Elon Musk’s artificial intelligence startup, xAIhe made his great linguistic model, Grokopen source, which allows entrepreneurs, programmers or companies to use the model for their own purposes, but with an alteration.
What happened: In a blog post on Sunday, xAI announced that Grok’s weights and network architecture are now available for anyone to use for their own applications, including commercial ones.
“We are releasing the base model weights and network architecture of Grok-1, our large language model,” the company said, adding: “Grok-1 is a 314 billion expert mixture model parameters trained from scratch by xAI.”
Grok was open source underneath Apache 2.0 License, allowing commercial use, modifications and distribution. However, it cannot be registered as a trademark and users receive no liability or warranty.
The code for Grok can be downloaded from his Github page or via a torrent link.
See also: Elon Musk once revealed why he ‘stopped’ using TikTok: It’s ‘probing my brain’
With 314 billion parameters, Grok outperforms its open source competitors, such as Meta Platforms Inc HALF Blade 2 AND Mistral 8x7B, according to Venture Beat.
Originally released as a first-party model in November 2023, Grok was only accessible via Musk’s social network Xpreviously Twitter.

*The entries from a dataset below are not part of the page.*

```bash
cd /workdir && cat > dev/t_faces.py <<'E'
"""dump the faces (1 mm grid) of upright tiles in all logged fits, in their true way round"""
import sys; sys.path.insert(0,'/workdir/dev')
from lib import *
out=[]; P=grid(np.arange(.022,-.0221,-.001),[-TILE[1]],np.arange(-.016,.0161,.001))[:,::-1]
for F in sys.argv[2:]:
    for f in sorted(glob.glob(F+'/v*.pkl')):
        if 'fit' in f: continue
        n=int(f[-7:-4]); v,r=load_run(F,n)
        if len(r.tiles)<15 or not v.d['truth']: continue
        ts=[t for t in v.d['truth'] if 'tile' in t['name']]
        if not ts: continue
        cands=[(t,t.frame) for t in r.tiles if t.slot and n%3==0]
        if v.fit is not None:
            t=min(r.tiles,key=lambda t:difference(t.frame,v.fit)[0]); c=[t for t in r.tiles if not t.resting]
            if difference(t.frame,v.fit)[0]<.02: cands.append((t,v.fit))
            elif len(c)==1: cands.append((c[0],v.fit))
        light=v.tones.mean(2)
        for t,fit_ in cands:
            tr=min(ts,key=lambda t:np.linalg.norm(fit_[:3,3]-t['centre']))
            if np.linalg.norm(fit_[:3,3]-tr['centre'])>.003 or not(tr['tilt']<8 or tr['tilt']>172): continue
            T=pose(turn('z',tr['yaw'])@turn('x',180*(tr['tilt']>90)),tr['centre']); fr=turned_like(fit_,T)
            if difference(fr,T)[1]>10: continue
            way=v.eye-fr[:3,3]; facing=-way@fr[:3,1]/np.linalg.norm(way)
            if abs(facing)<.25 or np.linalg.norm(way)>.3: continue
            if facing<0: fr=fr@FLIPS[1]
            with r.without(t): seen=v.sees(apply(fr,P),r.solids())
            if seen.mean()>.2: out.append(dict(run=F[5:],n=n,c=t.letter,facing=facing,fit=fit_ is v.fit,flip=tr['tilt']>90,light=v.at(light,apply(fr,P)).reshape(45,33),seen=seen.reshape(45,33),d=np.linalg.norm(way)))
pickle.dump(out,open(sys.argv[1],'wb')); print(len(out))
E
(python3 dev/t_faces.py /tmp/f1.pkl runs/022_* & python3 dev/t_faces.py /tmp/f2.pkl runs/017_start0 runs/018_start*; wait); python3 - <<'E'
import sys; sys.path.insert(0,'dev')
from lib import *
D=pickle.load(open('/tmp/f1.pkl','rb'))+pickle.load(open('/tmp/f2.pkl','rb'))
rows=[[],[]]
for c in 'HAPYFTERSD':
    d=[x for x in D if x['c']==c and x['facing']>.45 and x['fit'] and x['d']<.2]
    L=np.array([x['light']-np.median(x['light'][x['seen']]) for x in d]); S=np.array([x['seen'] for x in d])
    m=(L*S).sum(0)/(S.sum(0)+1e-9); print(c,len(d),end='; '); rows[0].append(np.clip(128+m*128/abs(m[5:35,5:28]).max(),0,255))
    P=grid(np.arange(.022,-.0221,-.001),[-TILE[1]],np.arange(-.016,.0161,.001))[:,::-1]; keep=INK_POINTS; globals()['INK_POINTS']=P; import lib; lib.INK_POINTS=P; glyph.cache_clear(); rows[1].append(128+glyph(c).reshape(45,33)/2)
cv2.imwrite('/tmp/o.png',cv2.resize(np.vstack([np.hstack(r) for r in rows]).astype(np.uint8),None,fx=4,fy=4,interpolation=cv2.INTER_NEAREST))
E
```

However, the release does not include the entire corpus of training data or any links to the real-time information available on X.
The blog post stated: “basic model trained on a large amount of text data, not optimized for a particular task.”
It also lacks integration with the real-time data accessible on X, a feature that Musk originally touted as a significant advantage of Grok over other LLMs. To access this feature, users will still need to subscribe to the paid version on X, the report notes.
Because matter: Open sourcing Grok is seen as a strategic move by Musk, who is its co-founder ChatGPT-parent OpenAI in 2015 and subsequently dropped it in 2018. Grok is designed to rival ChatGPT, which Musk has criticized repeatedly since its maker’s partnership with Microsoft Corporation MSFT.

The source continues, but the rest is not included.